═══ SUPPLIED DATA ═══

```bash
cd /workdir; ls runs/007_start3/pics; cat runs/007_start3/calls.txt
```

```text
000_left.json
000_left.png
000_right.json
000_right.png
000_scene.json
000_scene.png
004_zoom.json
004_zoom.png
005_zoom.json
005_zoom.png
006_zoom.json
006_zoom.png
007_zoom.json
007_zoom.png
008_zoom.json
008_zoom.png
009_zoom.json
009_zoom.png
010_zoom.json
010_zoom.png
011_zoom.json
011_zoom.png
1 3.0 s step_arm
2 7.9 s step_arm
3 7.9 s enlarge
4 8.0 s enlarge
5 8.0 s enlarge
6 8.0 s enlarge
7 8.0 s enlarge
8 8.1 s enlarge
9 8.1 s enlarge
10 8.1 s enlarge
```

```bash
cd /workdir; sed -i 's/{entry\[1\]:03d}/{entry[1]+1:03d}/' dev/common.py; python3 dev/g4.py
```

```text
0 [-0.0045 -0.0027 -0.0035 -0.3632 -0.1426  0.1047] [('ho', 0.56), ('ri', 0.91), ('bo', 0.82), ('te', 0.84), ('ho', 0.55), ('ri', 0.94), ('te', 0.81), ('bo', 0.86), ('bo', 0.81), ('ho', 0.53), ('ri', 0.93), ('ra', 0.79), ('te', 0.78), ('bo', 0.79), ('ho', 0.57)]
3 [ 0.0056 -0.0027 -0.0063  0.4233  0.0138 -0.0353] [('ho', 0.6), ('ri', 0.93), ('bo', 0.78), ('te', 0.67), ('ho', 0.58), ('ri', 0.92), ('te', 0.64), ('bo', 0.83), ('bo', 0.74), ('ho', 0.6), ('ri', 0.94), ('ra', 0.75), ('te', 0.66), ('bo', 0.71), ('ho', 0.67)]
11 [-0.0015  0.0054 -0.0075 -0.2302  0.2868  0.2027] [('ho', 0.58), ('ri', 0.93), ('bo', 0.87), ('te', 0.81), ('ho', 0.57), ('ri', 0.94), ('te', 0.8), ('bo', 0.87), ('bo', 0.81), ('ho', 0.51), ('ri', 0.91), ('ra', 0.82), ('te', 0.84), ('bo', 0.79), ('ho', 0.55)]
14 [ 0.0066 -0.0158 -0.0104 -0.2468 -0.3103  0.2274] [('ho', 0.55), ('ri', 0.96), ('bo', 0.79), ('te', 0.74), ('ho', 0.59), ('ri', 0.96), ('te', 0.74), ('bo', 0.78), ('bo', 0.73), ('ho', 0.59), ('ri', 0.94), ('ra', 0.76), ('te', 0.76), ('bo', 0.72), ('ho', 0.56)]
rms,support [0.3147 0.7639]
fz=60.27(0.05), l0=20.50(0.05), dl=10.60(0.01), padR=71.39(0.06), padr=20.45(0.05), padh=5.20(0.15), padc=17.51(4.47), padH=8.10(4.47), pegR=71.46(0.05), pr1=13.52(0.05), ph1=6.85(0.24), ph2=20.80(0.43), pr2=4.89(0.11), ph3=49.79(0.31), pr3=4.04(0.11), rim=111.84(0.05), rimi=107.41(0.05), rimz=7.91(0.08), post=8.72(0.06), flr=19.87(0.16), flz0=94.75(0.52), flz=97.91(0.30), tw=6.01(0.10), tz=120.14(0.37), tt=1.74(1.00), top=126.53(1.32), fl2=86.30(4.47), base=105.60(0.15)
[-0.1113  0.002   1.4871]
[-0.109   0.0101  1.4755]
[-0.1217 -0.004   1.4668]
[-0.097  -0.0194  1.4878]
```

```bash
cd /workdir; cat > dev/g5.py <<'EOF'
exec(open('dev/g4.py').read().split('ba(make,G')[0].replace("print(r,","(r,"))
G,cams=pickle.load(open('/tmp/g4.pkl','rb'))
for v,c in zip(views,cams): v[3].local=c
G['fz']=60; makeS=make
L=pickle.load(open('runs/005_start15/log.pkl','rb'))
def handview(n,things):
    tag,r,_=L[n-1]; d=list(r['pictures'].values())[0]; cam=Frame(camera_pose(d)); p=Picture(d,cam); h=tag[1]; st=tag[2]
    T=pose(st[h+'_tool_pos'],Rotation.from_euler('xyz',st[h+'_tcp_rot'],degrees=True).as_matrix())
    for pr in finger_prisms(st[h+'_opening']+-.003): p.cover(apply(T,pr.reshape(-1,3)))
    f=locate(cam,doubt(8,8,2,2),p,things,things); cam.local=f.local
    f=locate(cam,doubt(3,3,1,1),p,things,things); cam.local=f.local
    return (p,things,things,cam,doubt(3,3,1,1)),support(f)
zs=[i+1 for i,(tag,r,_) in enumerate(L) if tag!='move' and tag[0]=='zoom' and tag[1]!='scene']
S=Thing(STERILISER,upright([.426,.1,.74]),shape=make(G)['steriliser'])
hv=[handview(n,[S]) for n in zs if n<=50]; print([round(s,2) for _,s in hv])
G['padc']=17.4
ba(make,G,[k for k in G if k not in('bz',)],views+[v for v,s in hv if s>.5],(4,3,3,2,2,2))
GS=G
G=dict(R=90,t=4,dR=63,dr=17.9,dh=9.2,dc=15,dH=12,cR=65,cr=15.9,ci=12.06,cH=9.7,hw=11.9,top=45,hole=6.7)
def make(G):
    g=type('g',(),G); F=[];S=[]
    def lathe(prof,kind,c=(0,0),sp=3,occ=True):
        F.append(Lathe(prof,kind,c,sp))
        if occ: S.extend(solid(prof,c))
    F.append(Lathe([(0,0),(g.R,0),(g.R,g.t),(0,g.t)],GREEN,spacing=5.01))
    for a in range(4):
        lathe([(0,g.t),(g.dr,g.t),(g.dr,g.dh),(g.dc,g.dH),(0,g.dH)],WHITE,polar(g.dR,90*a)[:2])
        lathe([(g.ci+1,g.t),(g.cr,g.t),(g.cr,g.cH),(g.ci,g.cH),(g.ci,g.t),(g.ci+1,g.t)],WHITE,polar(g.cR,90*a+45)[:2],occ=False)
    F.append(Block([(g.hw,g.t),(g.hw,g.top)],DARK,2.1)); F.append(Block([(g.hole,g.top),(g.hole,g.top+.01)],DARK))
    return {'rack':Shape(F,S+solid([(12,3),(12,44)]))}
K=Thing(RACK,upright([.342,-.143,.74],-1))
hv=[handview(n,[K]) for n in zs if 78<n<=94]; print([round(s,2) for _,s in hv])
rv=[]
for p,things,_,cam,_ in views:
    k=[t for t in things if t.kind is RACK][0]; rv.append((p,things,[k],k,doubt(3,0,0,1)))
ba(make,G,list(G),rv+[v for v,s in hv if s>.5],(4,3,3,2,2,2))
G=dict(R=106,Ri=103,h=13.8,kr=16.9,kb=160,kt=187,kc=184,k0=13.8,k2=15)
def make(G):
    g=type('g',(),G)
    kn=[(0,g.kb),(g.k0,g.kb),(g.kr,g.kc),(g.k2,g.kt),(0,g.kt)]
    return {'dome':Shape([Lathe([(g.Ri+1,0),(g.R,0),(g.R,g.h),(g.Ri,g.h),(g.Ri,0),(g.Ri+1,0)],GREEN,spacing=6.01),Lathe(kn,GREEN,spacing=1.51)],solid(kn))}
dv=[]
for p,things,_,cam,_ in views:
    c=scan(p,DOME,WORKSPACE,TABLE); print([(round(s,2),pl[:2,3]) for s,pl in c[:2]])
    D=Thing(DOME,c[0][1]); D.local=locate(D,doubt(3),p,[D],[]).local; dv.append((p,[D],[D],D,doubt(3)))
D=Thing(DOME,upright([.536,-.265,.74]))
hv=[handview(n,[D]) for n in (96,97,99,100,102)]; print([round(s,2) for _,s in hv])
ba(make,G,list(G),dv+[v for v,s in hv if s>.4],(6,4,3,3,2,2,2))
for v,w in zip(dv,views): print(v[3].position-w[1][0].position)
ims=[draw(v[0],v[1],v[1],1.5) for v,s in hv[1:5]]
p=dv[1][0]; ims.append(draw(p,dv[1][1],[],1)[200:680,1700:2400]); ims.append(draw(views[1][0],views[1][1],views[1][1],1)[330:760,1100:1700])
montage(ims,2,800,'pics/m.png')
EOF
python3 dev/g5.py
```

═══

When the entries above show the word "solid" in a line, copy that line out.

        if occ: S.extend(solid(prof,c))
    return {'rack':Shape(F,S+solid([(12,3),(12,44)]))}
    return {'dome':Shape([Lathe([(g.Ri+1,0),(g.R,0),(g.R,g.h),(g.Ri,g.h),(g.Ri,0),(g.Ri+1,0)],GREEN,spacing=6.01),Lathe(kn,GREEN,spacing=1.51)],solid(kn))}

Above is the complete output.